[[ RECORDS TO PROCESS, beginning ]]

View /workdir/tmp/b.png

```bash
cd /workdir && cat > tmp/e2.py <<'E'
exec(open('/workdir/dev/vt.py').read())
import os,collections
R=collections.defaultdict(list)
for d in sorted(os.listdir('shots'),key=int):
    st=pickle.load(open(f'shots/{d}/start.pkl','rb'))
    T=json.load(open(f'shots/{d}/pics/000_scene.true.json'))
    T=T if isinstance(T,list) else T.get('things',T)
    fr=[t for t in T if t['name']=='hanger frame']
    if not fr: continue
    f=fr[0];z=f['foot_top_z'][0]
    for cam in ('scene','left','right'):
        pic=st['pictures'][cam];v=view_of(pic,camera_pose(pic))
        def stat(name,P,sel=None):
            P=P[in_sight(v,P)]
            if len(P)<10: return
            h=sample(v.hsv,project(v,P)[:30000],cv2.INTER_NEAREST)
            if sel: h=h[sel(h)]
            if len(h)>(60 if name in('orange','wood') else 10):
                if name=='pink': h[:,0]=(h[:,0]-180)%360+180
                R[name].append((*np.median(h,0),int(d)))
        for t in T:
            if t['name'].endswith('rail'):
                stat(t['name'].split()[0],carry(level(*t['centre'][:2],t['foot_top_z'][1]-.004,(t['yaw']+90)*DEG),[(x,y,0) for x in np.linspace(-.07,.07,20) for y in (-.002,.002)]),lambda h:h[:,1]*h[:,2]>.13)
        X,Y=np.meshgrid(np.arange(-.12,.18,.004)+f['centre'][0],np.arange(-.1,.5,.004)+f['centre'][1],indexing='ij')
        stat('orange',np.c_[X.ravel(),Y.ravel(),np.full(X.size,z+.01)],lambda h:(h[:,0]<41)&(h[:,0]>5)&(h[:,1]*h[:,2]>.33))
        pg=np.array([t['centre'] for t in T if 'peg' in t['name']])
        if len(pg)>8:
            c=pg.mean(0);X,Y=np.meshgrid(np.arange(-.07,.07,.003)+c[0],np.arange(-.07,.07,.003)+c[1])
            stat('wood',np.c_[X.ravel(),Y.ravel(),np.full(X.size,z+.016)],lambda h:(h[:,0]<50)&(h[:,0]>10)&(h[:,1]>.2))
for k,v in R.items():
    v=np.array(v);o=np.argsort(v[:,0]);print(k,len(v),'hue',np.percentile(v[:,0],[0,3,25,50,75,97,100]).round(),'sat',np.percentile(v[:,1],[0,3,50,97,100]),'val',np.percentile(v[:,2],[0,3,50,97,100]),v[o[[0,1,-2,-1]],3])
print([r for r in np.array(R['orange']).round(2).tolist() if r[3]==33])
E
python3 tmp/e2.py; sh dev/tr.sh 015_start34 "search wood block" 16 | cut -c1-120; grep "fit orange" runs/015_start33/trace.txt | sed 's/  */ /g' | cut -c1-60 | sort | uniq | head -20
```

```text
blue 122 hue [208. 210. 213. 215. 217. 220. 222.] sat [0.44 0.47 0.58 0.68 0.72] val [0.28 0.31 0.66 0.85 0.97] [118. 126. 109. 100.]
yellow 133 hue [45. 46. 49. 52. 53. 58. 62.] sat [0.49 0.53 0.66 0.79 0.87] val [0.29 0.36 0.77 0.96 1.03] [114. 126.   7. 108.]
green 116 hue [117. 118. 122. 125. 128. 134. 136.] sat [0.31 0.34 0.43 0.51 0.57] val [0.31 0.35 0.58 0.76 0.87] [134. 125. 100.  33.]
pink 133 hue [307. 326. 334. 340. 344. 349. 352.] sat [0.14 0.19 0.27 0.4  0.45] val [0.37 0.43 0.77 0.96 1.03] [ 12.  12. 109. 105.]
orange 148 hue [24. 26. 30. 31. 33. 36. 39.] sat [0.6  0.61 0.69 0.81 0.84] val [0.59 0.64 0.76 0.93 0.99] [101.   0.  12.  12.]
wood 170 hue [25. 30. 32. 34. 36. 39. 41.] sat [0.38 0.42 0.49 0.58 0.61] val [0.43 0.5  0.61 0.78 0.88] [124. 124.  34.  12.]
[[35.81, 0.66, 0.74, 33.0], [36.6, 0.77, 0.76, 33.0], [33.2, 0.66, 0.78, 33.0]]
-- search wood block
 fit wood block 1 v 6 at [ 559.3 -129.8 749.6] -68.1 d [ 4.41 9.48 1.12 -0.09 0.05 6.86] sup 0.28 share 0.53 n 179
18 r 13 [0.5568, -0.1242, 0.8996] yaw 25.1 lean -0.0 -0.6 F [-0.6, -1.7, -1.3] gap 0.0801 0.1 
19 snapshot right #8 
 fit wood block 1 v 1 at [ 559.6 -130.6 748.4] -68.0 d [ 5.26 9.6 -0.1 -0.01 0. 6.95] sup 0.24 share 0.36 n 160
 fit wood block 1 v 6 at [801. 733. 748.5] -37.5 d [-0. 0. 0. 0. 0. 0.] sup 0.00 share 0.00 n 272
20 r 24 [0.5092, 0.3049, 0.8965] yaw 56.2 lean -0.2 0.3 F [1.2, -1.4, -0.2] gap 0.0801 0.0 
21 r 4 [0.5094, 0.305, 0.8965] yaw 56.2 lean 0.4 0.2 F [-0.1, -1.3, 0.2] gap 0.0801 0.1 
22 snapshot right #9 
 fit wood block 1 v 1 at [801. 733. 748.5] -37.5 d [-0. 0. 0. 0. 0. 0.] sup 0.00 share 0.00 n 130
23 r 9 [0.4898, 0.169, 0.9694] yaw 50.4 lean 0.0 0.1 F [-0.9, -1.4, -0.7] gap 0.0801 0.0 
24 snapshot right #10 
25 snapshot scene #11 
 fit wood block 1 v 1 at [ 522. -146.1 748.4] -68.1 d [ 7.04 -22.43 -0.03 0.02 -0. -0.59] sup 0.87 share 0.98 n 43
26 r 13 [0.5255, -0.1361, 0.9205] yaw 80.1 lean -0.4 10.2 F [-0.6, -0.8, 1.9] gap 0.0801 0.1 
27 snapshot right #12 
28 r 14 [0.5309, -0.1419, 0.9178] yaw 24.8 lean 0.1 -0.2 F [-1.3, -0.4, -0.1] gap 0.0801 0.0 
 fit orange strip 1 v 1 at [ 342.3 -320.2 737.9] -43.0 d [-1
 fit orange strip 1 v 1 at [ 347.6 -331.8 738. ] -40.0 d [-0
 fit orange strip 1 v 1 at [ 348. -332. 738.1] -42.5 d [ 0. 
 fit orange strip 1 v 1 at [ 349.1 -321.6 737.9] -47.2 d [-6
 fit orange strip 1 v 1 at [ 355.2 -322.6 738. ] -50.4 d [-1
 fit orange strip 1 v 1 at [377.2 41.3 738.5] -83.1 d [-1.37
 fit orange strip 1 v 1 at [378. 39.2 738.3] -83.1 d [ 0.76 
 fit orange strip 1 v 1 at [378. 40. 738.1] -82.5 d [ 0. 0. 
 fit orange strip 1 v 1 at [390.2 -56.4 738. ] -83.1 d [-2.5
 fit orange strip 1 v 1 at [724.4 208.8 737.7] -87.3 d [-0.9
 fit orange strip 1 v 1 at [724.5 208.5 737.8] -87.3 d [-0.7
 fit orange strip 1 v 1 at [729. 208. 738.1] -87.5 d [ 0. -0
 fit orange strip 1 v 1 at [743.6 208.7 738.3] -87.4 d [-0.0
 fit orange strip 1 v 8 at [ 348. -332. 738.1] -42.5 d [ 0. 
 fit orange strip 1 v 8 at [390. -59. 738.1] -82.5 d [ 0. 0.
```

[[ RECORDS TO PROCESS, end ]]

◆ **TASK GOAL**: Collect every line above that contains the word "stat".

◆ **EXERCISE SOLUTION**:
        def stat(name,P,sel=None):
                stat(t['name'].split()[0],carry(level(*t['centre'][:2],t['foot_top_z'][1]-.004,(t['yaw']+90)*DEG),[(x,y,0) for x in np.linspace(-.07,.07,20) for y in (-.002,.002)]),lambda h:h[:,1]*h[:,2]>.13)
        stat('orange',np.c_[X.ravel(),Y.ravel(),np.full(X.size,z+.01)],lambda h:(h[:,0]<41)&(h[:,0]>5)&(h[:,1]*h[:,2]>.33))
            stat('wood',np.c_[X.ravel(),Y.ravel(),np.full(X.size,z+.016)],lambda h:(h[:,0]<50)&(h[:,0]>10)&(h[:,1]>.2))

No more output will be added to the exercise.